Costruire la pace, realizzare la pace, operare per la pace è compito di tutti convincendosi «che la pace non è tanto questione di strutture, quanto di persone. Strutture e procedure di pace – giuridiche, politiche ed economiche – sono certamente indispensabili e fortunatamente sono spesso presenti» (9), ma occorre agire per una cultura di pace che nasce «dalla vita di persone che coltivano nel proprio animo costanti atteggiamenti di pace» (9). Comunque, la pace, può essere consolidata unicamente nel pieno rispetto dell’ordine naturale stabilito da Dio (cfr. 10). La pace, dunque, per Giovanni XXIII non è buonismo ma una difficile costruzione da affermarsi in ogni ambito, da quelli individuali a quelli internazionali; per questo parlò di un «disarmo integrale che investe anche gli spiriti» (61).
Diritti dell’uomo
L’Enciclica evidenziò anche i “diritti dell’uomo”, e fece propria la Dichiarazione dell’ONU del 1948, osservando che «ogni essere umano è persona, cioè una natura dotata d’intelligenza e di volontà libera; e quindi è soggetto di diritti e di doveri che scaturiscono immediatamente e simultaneamente dalla sua stessa natura: diritti e doveri che sono perciò universali, inviolabili, inalienabili» (5).
Quali diritti?
I diritti all’esistenza, ad un tenore di vita dignitoso, alla sicurezza, all’assistenza in caso di malattia, di invalidità, di vedovanza, di vecchiaia, di disoccupazione… (cfr. 6). I diritti culturali dall’ istruzione di base alla formazione tecnico-professionale (cfr. 7). Il diritto di onorare Dio che si concretizza nella libertà religiosa (cfr. 8). Il diritto alla libertà di scelta del proprio stato di vita e alla parità fra uomo e donna (cfr. 9). I diritti al lavoro e alla libera iniziativa in campo economico, specificando che il diritto alla proprietà privata «è intrinsecamente inerente a una funzione sociale» (n. 10). I diritti di riunione e di associazione evidenziando la ricchezza dei corpi intermedi (cfr. 11). I diritti all’emigrazione e all’ immigrazione poiché ogni persona è membro della comunità mondiale (cfr. 12).

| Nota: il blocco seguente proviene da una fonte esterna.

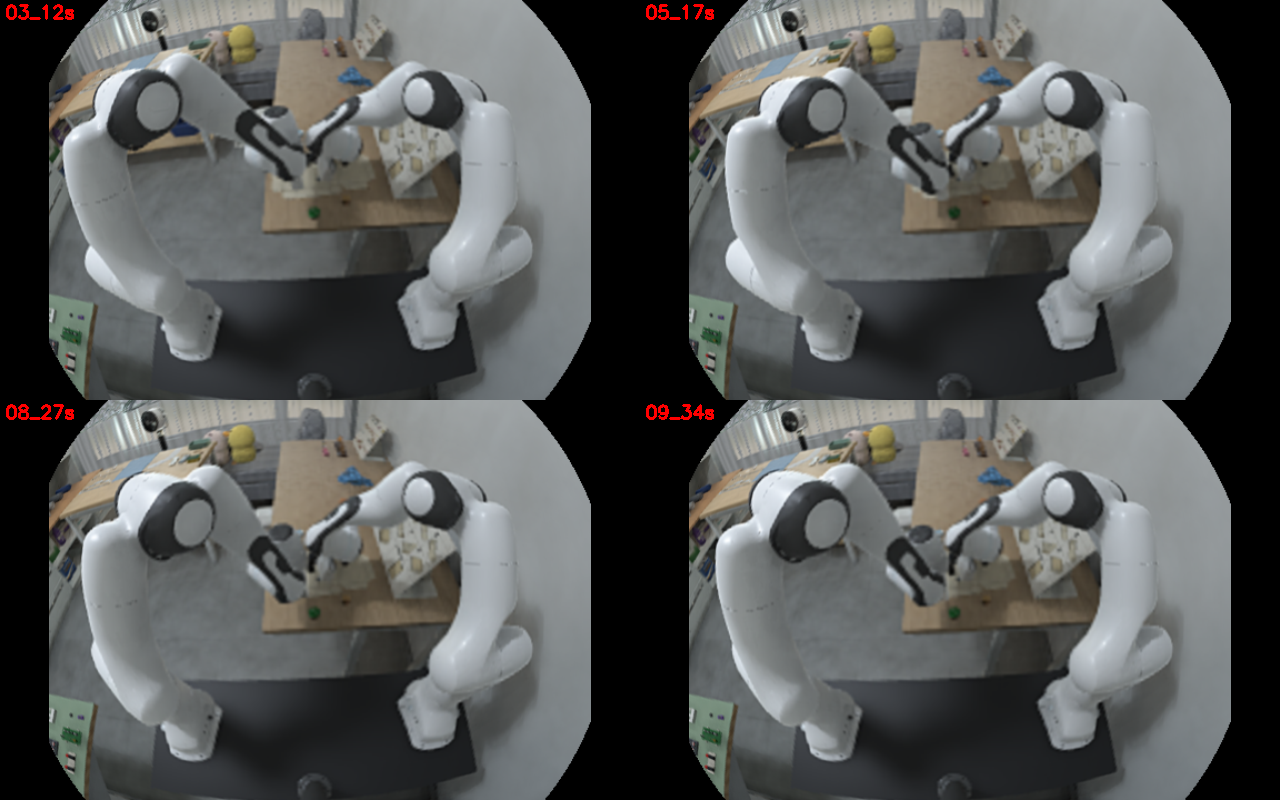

Il diritto di cittadinanza attiva e di partecipazione alla vita pubblica «per recare un apporto personale all’attuazione del bene comune, alla sicurezza giuridica e, con ciò stesso, a una sfera concreta di diritti, protetta contro ogni arbitrario attacco» (n. 13).
Diritti e doveri
Di pari passo con i diritti, devono procedere i doveri e le responsabilità. Solo così i diritti saranno garantiti a tutti (cfr. 14 e 15), poiché «coloro che, mentre rivendicano i propri diritti, dimenticano o non mettono nel debito rilievo i rispettivi doveri, corrono il pericolo di costruire con una mano e distruggere con l’altra» (15).
La Pacem in terris fu una delle encicliche più importanti del Novecento; accolta da tante persone, anche fuori del mondo cattolico con entusiasmo e apprezzata da gran parte dei governanti della terra è oggi di fronte al conflitto tra Russia e Ucraina di grande attualità, quindi riletta con attenzione e soprattutto concretizzata da tutti coloro che realmente ricercano la pace è un segno di speranza.